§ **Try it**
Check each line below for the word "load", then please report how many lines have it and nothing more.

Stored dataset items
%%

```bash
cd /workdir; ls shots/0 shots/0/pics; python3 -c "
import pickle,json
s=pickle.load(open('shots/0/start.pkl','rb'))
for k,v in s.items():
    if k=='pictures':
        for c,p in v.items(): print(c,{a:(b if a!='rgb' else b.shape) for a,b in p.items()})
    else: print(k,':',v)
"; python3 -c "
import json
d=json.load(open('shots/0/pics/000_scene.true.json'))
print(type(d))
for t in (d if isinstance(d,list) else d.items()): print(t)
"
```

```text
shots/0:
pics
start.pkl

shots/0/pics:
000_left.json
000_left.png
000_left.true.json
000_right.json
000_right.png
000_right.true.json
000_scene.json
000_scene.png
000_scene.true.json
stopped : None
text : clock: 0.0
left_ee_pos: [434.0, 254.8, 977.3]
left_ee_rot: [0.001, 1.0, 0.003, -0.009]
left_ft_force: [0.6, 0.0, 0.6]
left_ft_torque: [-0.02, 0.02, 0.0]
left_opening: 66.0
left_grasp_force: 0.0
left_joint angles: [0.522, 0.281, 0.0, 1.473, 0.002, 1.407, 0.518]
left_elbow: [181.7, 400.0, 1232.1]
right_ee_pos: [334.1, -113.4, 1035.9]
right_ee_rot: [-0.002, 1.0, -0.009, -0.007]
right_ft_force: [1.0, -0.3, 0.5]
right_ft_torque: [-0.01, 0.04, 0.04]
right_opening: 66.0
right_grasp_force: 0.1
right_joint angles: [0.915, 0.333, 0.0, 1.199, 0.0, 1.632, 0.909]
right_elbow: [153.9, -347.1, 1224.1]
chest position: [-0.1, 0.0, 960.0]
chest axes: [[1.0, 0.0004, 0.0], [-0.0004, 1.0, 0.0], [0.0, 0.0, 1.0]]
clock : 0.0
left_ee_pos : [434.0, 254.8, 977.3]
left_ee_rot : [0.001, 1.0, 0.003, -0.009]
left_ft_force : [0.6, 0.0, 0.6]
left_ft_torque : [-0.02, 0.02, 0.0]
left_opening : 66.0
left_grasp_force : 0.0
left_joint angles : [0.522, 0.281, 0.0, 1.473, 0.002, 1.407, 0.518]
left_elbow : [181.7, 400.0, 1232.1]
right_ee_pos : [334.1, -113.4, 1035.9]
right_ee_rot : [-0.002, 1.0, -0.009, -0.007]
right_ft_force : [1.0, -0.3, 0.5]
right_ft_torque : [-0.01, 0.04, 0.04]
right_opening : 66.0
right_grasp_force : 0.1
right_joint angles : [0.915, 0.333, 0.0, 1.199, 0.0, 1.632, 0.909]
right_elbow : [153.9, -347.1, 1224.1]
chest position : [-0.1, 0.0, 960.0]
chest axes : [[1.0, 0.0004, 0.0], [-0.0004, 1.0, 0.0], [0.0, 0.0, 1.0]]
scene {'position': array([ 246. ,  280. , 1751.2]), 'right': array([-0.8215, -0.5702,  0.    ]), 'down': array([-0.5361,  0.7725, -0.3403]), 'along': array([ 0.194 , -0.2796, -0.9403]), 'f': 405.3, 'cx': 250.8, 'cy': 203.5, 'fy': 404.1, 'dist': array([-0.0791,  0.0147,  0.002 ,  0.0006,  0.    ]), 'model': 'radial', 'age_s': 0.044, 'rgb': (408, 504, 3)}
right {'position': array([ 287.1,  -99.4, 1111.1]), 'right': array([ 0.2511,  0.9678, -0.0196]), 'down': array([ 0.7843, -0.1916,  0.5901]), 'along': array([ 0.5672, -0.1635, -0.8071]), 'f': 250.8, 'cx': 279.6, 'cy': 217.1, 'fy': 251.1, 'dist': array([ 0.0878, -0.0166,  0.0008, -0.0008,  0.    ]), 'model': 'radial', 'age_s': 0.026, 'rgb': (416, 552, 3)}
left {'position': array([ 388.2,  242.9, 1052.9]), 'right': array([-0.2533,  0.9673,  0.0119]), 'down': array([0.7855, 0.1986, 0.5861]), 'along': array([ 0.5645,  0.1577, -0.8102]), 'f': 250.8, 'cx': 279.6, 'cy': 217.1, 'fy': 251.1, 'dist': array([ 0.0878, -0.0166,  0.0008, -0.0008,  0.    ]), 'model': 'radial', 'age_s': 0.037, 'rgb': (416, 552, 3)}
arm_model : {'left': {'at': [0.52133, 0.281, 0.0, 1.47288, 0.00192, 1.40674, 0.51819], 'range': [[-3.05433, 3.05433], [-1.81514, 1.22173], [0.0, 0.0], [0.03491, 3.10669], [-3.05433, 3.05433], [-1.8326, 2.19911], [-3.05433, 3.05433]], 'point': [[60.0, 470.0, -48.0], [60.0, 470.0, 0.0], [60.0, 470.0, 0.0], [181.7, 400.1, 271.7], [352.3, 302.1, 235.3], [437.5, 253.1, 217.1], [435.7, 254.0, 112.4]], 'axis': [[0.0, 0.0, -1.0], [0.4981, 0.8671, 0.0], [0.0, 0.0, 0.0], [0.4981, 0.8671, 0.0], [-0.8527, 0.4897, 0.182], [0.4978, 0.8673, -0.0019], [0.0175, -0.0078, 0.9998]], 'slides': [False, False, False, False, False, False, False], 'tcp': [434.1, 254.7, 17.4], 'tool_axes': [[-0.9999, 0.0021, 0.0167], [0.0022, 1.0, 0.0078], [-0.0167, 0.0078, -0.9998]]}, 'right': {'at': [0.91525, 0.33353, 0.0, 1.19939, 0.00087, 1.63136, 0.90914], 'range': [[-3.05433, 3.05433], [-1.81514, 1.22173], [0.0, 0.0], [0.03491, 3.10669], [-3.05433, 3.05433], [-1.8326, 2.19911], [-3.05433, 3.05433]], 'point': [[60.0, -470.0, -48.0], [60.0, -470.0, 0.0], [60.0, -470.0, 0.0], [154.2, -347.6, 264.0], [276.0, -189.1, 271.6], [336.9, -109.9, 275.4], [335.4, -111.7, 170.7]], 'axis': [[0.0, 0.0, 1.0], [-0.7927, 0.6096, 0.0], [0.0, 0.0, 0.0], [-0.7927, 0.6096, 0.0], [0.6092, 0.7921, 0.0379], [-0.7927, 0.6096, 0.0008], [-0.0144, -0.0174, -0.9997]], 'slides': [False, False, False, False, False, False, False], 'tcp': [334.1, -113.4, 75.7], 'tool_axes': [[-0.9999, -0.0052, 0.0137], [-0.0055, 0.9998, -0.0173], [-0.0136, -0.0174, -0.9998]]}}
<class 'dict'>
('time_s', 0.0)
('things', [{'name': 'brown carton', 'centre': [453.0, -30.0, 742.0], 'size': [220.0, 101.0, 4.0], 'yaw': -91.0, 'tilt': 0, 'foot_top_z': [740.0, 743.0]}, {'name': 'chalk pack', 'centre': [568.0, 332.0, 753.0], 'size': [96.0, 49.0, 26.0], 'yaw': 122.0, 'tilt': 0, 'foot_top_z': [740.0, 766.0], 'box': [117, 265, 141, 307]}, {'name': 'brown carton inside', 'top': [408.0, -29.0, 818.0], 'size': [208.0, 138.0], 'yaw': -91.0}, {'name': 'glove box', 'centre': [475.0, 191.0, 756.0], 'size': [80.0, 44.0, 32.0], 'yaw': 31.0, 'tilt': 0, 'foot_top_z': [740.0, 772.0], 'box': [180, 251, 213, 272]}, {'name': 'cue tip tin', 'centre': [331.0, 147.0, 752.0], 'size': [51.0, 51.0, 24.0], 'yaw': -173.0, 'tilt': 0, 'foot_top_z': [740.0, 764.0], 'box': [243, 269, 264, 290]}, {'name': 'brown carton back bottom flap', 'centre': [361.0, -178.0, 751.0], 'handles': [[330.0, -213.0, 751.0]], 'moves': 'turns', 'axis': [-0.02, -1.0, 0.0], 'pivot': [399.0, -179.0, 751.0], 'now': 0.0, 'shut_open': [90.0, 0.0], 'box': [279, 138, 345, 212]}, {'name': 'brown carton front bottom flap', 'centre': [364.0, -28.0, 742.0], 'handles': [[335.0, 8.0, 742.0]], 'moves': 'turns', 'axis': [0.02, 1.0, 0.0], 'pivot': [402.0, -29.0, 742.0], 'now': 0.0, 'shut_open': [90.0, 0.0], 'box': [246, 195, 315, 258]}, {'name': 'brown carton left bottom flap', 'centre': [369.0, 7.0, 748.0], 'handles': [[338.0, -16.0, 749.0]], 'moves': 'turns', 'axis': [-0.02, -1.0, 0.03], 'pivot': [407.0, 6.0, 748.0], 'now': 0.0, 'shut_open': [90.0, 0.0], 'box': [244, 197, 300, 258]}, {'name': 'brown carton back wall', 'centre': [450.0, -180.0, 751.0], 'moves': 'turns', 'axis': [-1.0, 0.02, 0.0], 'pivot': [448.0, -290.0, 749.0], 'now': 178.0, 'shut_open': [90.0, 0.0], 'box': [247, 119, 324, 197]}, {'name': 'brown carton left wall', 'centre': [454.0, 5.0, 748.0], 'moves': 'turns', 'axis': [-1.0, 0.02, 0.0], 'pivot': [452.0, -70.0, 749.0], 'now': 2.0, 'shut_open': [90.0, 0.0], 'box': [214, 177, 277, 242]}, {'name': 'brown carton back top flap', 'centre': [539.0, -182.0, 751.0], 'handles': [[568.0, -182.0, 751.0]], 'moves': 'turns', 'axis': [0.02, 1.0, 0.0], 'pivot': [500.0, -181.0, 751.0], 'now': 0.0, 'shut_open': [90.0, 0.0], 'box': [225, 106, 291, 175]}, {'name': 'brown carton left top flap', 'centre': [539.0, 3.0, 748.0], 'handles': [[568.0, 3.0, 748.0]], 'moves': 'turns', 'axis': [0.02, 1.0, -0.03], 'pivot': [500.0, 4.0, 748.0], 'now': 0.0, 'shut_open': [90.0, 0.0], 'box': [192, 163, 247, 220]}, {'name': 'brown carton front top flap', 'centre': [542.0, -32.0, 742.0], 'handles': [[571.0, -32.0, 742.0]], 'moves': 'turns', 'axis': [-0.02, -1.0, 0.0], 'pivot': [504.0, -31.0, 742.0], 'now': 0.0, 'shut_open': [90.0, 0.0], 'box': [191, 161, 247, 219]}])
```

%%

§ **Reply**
2